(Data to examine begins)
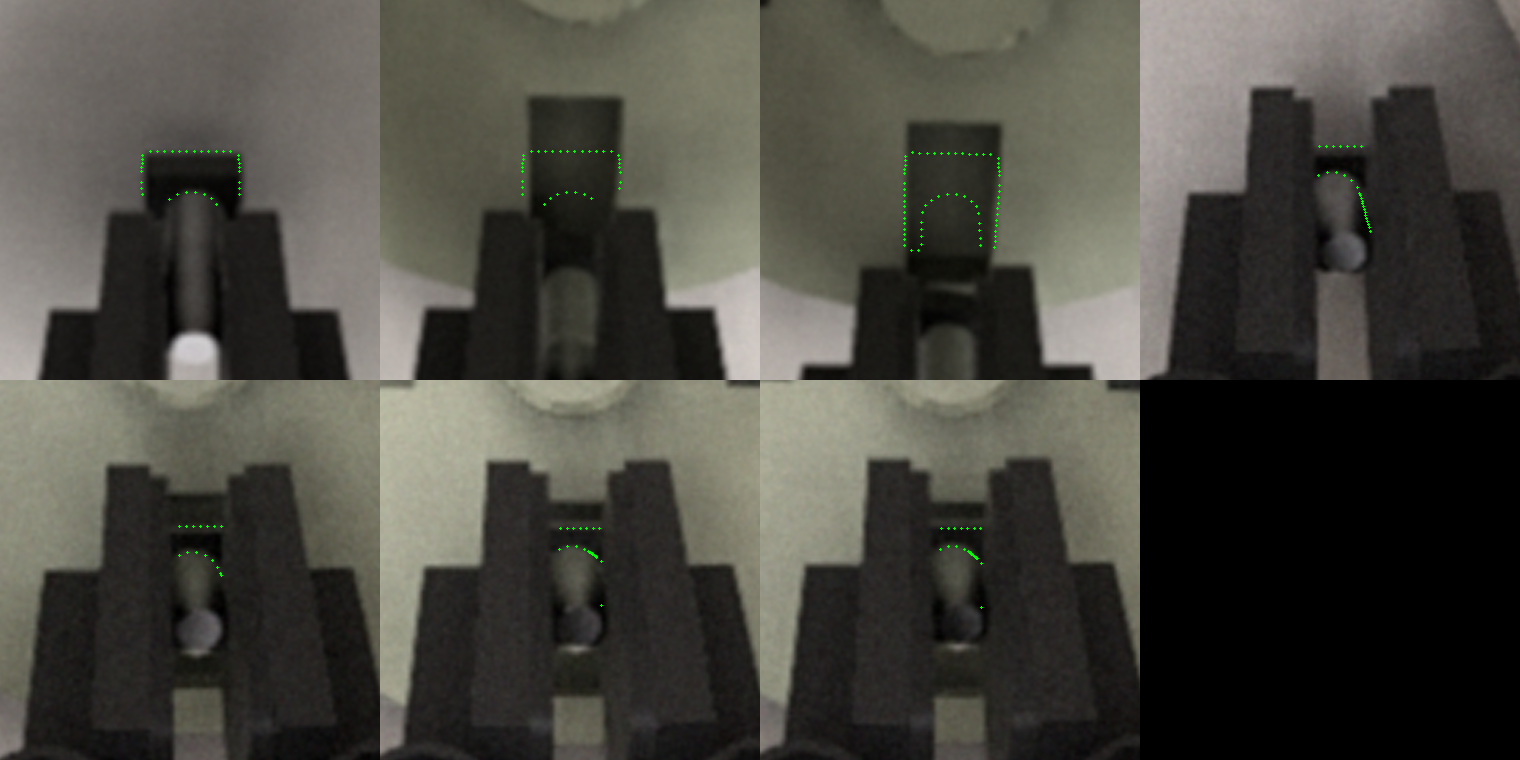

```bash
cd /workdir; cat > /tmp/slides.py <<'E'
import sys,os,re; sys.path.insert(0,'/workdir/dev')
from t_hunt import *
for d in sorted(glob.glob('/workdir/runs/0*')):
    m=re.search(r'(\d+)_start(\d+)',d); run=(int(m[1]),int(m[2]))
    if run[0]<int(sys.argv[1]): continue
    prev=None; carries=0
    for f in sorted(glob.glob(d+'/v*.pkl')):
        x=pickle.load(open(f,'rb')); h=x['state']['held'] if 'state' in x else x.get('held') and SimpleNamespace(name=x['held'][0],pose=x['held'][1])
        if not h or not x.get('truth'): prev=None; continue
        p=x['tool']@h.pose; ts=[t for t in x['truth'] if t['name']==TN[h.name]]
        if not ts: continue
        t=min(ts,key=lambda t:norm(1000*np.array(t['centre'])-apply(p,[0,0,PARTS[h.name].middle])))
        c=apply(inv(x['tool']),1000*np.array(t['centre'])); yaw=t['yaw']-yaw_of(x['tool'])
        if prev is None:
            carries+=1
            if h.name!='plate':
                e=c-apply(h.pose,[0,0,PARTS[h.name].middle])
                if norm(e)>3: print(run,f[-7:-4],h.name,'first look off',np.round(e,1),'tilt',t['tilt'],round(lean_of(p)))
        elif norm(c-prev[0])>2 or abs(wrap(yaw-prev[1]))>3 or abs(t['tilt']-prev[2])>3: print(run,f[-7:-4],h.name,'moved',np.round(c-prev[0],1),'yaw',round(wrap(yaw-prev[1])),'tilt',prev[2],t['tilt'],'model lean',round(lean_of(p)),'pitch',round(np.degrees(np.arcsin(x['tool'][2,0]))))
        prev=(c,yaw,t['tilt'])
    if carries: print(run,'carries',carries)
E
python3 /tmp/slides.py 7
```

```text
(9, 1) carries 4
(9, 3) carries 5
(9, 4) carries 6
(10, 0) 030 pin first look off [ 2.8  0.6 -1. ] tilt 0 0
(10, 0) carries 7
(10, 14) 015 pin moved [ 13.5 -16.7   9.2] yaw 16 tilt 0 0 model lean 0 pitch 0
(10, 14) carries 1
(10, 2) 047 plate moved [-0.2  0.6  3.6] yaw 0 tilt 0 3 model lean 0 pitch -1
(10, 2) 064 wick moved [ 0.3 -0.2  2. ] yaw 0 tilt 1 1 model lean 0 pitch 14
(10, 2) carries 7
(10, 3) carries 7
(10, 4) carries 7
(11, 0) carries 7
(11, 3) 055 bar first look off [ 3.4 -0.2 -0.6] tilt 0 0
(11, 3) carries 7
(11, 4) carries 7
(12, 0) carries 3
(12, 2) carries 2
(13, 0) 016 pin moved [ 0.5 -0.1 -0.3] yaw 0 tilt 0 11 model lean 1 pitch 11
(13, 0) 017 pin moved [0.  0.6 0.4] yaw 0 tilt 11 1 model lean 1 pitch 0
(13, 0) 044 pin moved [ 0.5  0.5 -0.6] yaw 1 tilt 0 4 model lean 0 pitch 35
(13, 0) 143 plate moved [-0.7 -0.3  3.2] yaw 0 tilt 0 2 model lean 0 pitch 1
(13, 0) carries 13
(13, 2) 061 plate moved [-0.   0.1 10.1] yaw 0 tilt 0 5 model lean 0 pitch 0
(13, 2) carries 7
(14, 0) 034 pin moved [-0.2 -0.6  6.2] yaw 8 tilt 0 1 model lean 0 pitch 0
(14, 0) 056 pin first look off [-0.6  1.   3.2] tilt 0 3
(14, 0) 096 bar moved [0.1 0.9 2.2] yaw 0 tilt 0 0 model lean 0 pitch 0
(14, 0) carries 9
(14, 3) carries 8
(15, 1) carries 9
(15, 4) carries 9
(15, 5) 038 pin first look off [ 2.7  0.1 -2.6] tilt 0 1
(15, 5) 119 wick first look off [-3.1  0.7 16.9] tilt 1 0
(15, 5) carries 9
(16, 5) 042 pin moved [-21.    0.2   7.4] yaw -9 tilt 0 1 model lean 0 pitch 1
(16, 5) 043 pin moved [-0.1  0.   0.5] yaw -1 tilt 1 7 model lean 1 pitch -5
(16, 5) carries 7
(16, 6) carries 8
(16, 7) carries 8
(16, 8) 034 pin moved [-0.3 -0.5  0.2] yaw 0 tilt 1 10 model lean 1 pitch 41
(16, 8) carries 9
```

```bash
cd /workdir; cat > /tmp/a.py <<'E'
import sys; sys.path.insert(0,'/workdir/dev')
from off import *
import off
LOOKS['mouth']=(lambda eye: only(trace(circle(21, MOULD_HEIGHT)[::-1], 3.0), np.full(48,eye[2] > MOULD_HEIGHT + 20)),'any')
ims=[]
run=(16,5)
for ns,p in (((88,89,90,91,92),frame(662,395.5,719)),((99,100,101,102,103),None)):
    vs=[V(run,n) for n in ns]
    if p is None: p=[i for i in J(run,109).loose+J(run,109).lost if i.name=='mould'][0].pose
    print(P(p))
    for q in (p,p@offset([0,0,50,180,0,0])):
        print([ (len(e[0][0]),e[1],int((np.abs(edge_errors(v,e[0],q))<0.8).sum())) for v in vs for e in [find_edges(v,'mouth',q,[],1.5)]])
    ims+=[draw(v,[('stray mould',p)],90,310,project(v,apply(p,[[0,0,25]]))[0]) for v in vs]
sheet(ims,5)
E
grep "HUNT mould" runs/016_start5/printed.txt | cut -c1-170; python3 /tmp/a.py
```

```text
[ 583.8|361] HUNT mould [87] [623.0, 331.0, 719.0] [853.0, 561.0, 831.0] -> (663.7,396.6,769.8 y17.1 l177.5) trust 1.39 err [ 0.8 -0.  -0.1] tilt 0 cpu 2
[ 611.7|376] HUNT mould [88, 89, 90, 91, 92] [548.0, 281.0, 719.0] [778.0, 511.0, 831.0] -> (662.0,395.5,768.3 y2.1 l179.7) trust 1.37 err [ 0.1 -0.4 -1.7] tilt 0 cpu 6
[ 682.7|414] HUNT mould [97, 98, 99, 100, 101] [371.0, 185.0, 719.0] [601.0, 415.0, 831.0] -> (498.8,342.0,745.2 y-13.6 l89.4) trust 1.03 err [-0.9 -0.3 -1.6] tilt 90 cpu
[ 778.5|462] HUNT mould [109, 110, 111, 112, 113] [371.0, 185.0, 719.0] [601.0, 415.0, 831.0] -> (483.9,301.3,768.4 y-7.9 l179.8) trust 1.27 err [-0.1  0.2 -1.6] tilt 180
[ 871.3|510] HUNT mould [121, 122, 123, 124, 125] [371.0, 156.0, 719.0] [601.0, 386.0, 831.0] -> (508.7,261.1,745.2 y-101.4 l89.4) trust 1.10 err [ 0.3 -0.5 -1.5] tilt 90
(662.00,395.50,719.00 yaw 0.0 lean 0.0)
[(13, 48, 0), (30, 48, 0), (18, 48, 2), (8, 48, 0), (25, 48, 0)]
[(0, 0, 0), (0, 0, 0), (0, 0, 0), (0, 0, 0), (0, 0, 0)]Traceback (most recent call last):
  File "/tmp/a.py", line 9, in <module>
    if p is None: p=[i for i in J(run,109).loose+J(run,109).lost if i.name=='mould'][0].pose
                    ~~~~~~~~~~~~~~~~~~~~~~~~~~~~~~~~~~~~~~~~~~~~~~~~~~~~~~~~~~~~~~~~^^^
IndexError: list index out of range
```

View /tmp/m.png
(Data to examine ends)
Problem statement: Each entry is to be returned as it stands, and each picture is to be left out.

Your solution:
```bash
cd /workdir; cat > /tmp/slides.py <<'E'
import sys,os,re; sys.path.insert(0,'/workdir/dev')
from t_hunt import *
for d in sorted(glob.glob('/workdir/runs/0*')):
    m=re.search(r'(\d+)_start(\d+)',d); run=(int(m[1]),int(m[2]))
    if run[0]<int(sys.argv[1]): continue
    prev=None; carries=0
    for f in sorted(glob.glob(d+'/v*.pkl')):
        x=pickle.load(open(f,'rb')); h=x['state']['held'] if 'state' in x else x.get('held') and SimpleNamespace(name=x['held'][0],pose=x['held'][1])
        if not h or not x.get('truth'): prev=None; continue
        p=x['tool']@h.pose; ts=[t for t in x['truth'] if t['name']==TN[h.name]]
        if not ts: continue
        t=min(ts,key=lambda t:norm(1000*np.array(t['centre'])-apply(p,[0,0,PARTS[h.name].middle])))
        c=apply(inv(x['tool']),1000*np.array(t['centre'])); yaw=t['yaw']-yaw_of(x['tool'])
        if prev is None:
            carries+=1
            if h.name!='plate':
                e=c-apply(h.pose,[0,0,PARTS[h.name].middle])
                if norm(e)>3: print(run,f[-7:-4],h.name,'first look off',np.round(e,1),'tilt',t['tilt'],round(lean_of(p)))
        elif norm(c-prev[0])>2 or abs(wrap(yaw-prev[1]))>3 or abs(t['tilt']-prev[2])>3: print(run,f[-7:-4],h.name,'moved',np.round(c-prev[0],1),'yaw',round(wrap(yaw-prev[1])),'tilt',prev[2],t['tilt'],'model lean',round(lean_of(p)),'pitch',round(np.degrees(np.arcsin(x['tool'][2,0]))))
        prev=(c,yaw,t['tilt'])
    if carries: print(run,'carries',carries)
E
python3 /tmp/slides.py 7
```

```text
(9, 1) carries 4
(9, 3) carries 5
(9, 4) carries 6
(10, 0) 030 pin first look off [ 2.8  0.6 -1. ] tilt 0 0
(10, 0) carries 7
(10, 14) 015 pin moved [ 13.5 -16.7   9.2] yaw 16 tilt 0 0 model lean 0 pitch 0
(10, 14) carries 1
(10, 2) 047 plate moved [-0.2  0.6  3.6] yaw 0 tilt 0 3 model lean 0 pitch -1
(10, 2) 064 wick moved [ 0.3 -0.2  2. ] yaw 0 tilt 1 1 model lean 0 pitch 14
(10, 2) carries 7
(10, 3) carries 7
(10, 4) carries 7
(11, 0) carries 7
(11, 3) 055 bar first look off [ 3.4 -0.2 -0.6] tilt 0 0
(11, 3) carries 7
(11, 4) carries 7
(12, 0) carries 3
(12, 2) carries 2
(13, 0) 016 pin moved [ 0.5 -0.1 -0.3] yaw 0 tilt 0 11 model lean 1 pitch 11
(13, 0) 017 pin moved [0.  0.6 0.4] yaw 0 tilt 11 1 model lean 1 pitch 0
(13, 0) 044 pin moved [ 0.5  0.5 -0.6] yaw 1 tilt 0 4 model lean 0 pitch 35
(13, 0) 143 plate moved [-0.7 -0.3  3.2] yaw 0 tilt 0 2 model lean 0 pitch 1
(13, 0) carries 13
(13, 2) 061 plate moved [-0.   0.1 10.1] yaw 0 tilt 0 5 model lean 0 pitch 0
(13, 2) carries 7
(14, 0) 034 pin moved [-0.2 -0.6  6.2] yaw 8 tilt 0 1 model lean 0 pitch 0
(14, 0) 056 pin first look off [-0.6  1.   3.2] tilt 0 3
(14, 0) 096 bar moved [0.1 0.9 2.2] yaw 0 tilt 0 0 model lean 0 pitch 0
(14, 0) carries 9
(14, 3) carries 8
(15, 1) carries 9
(15, 4) carries 9
(15, 5) 038 pin first look off [ 2.7  0.1 -2.6] tilt 0 1
(15, 5) 119 wick first look off [-3.1  0.7 16.9] tilt 1 0
(15, 5) carries 9
(16, 5) 042 pin moved [-21.    0.2   7.4] yaw -9 tilt 0 1 model lean 0 pitch 1
(16, 5) 043 pin moved [-0.1  0.   0.5] yaw -1 tilt 1 7 model lean 1 pitch -5
(16, 5) carries 7
(16, 6) carries 8
(16, 7) carries 8
(16, 8) 034 pin moved [-0.3 -0.5  0.2] yaw 0 tilt 1 10 model lean 1 pitch 41
(16, 8) carries 9
```

```bash
cd /workdir; cat > /tmp/a.py <<'E'
import sys; sys.path.insert(0,'/workdir/dev')
from off import *
import off
LOOKS['mouth']=(lambda eye: only(trace(circle(21, MOULD_HEIGHT)[::-1], 3.0), np.full(48,eye[2] > MOULD_HEIGHT + 20)),'any')
ims=[]
run=(16,5)
for ns,p in (((88,89,90,91,92),frame(662,395.5,719)),((99,100,101,102,103),None)):
    vs=[V(run,n) for n in ns]
    if p is None: p=[i for i in J(run,109).loose+J(run,109).lost if i.name=='mould'][0].pose
    print(P(p))
    for q in (p,p@offset([0,0,50,180,0,0])):
        print([ (len(e[0][0]),e[1],int((np.abs(edge_errors(v,e[0],q))<0.8).sum())) for v in vs for e in [find_edges(v,'mouth',q,[],1.5)]])
    ims+=[draw(v,[('stray mould',p)],90,310,project(v,apply(p,[[0,0,25]]))[0]) for v in vs]
sheet(ims,5)
E
grep "HUNT mould" runs/016_start5/printed.txt | cut -c1-170; python3 /tmp/a.py
```

```text
[ 583.8|361] HUNT mould [87] [623.0, 331.0, 719.0] [853.0, 561.0, 831.0] -> (663.7,396.6,769.8 y17.1 l177.5) trust 1.39 err [ 0.8 -0.  -0.1] tilt 0 cpu 2
[ 611.7|376] HUNT mould [88, 89, 90, 91, 92] [548.0, 281.0, 719.0] [778.0, 511.0, 831.0] -> (662.0,395.5,768.3 y2.1 l179.7) trust 1.37 err [ 0.1 -0.4 -1.7] tilt 0 cpu 6
[ 682.7|414] HUNT mould [97, 98, 99, 100, 101] [371.0, 185.0, 719.0] [601.0, 415.0, 831.0] -> (498.8,342.0,745.2 y-13.6 l89.4) trust 1.03 err [-0.9 -0.3 -1.6] tilt 90 cpu
[ 778.5|462] HUNT mould [109, 110, 111, 112, 113] [371.0, 185.0, 719.0] [601.0, 415.0, 831.0] -> (483.9,301.3,768.4 y-7.9 l179.8) trust 1.27 err [-0.1  0.2 -1.6] tilt 180
[ 871.3|510] HUNT mould [121, 122, 123, 124, 125] [371.0, 156.0, 719.0] [601.0, 386.0, 831.0] -> (508.7,261.1,745.2 y-101.4 l89.4) trust 1.10 err [ 0.3 -0.5 -1.5] tilt 90
(662.00,395.50,719.00 yaw 0.0 lean 0.0)
[(13, 48, 0), (30, 48, 0), (18, 48, 2), (8, 48, 0), (25, 48, 0)]
[(0, 0, 0), (0, 0, 0), (0, 0, 0), (0, 0, 0), (0, 0, 0)]Traceback (most recent call last):
  File "/tmp/a.py", line 9, in <module>
    if p is None: p=[i for i in J(run,109).loose+J(run,109).lost if i.name=='mould'][0].pose
                    ~~~~~~~~~~~~~~~~~~~~~~~~~~~~~~~~~~~~~~~~~~~~~~~~~~~~~~~~~~~~~~~~^^^
IndexError: list index out of range
```

View /tmp/m.png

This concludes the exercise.